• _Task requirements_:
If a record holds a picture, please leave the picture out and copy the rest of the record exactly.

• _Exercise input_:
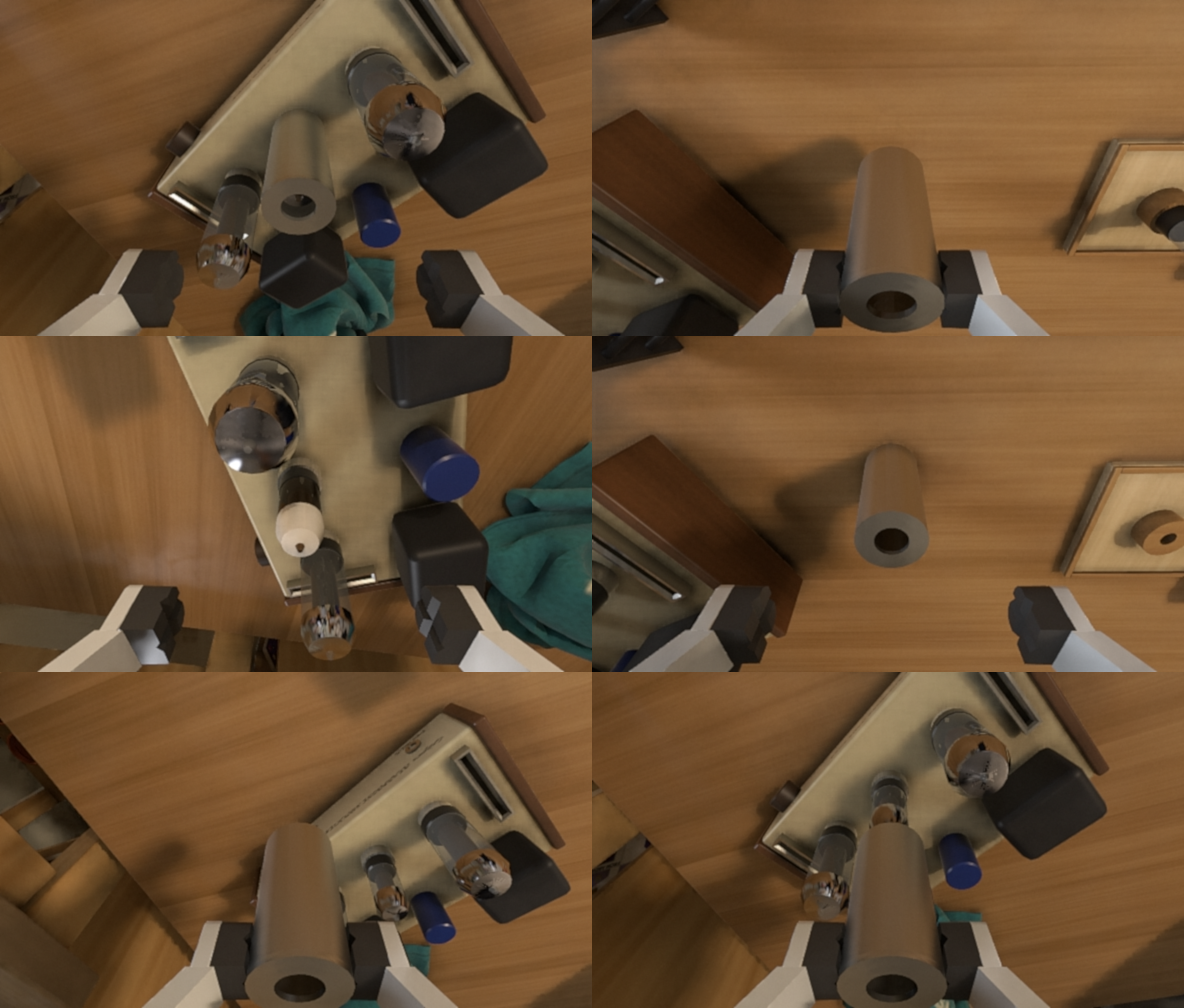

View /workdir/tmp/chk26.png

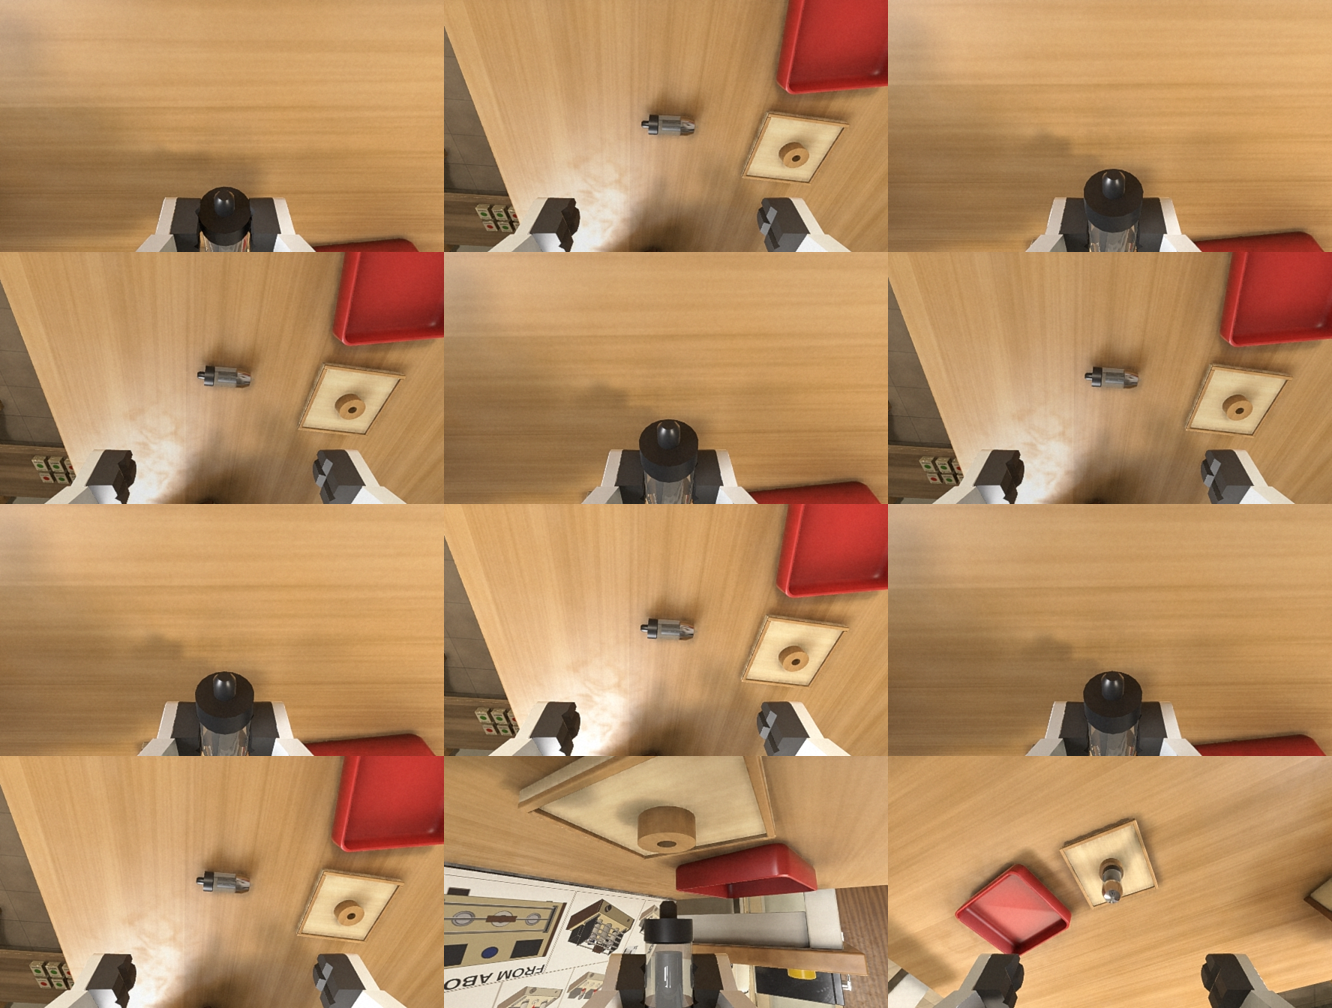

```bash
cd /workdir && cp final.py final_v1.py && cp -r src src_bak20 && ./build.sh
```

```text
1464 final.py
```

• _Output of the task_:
View /workdir/tmp/chk26.png


```bash
cd /workdir && cp final.py final_v1.py && cp -r src src_bak20 && ./build.sh
```

```text
1464 final.py
```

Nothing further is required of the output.